However, depressed mood and cognitive complaints do not always respond to pharmacotherapy. In the elderly especially, it is also clear that the presence of depression (and other emotional symptoms), even without demonstrable cognitive deficits, by no means excludes the possibility of underlying organic disease. In some persons, depression either by itself or with cognitive symptoms can be the first sign of AD or another form of dementia.19,20

A factor that may help in the differential diagnosis is the patient's age. Younger persons with cognitive complaints are far less likely to have dementing illness than older persons with equivalent symptoms. On the other hand, cases of young-onset dementia undoubtedly exist, and some of the most difficult scenarios involve persons in late middle age (mid 50s) to 70 in whom a diagnosis of depression or dementia is plausible. Furthermore, there is no clear cutoff age to confidently predict that the cognitive symptoms are not related to an incipient progressive dementia.
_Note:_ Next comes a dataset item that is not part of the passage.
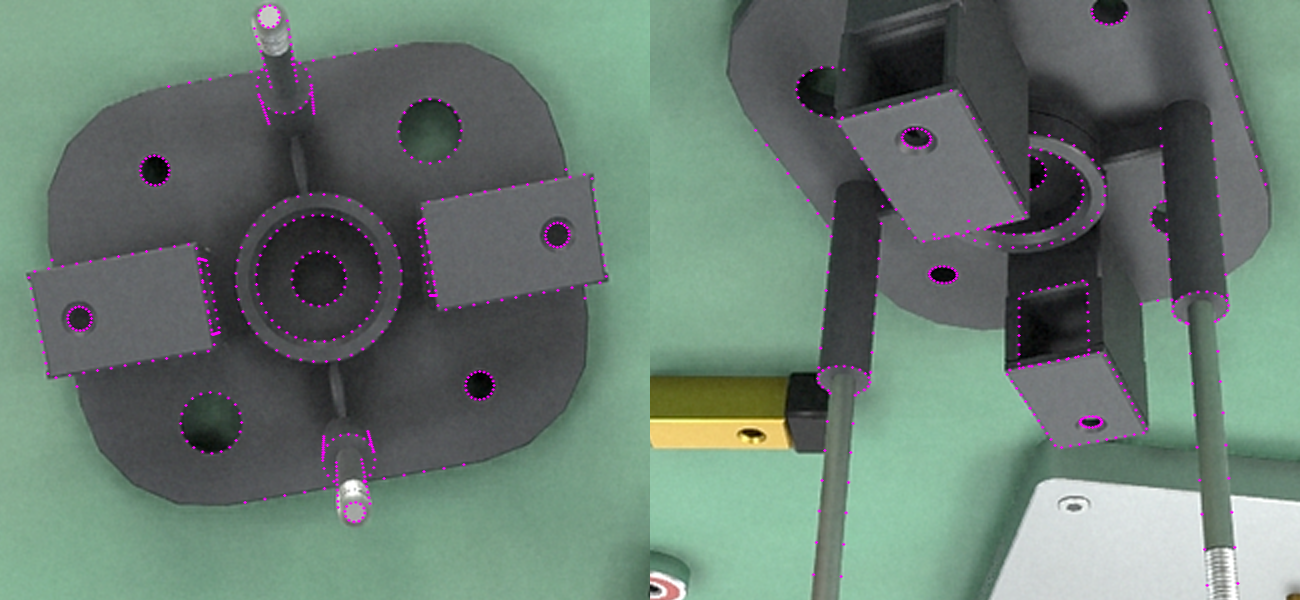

Clinical experience suggests certain qualitative distinctions between cognitive complaints that are suggestive of incipient dementia and those that are more typically the result of impaired concentration, attention, and other factors. Thus, persons with neurologically benign forms of memory impairment frequently complain of periodic lapses of memory, with more or less intact cognition in between. They are more likely to endorse such items as "difficulty in focusing," "trouble with concentrating," and "problems in paying attention," when questioned about their symptoms. A typical complaint is that of starting to do something but then forgetting what was intended to be done.

Transient difficulty in remembering the names (but not other features) of persons and objects is another common complaint that in itself does not necessarily imply serious cognitive disturbance. However, failure to recognize a face that should be familiar or the correct name of an object when presented with multiple choices is far more ominous. In turn, forgetting some of the details of an event is less important than failing to remember the event itself. It must be stressed, however, that none of these clinical observations is infallible, nor is there much objective data to back them up.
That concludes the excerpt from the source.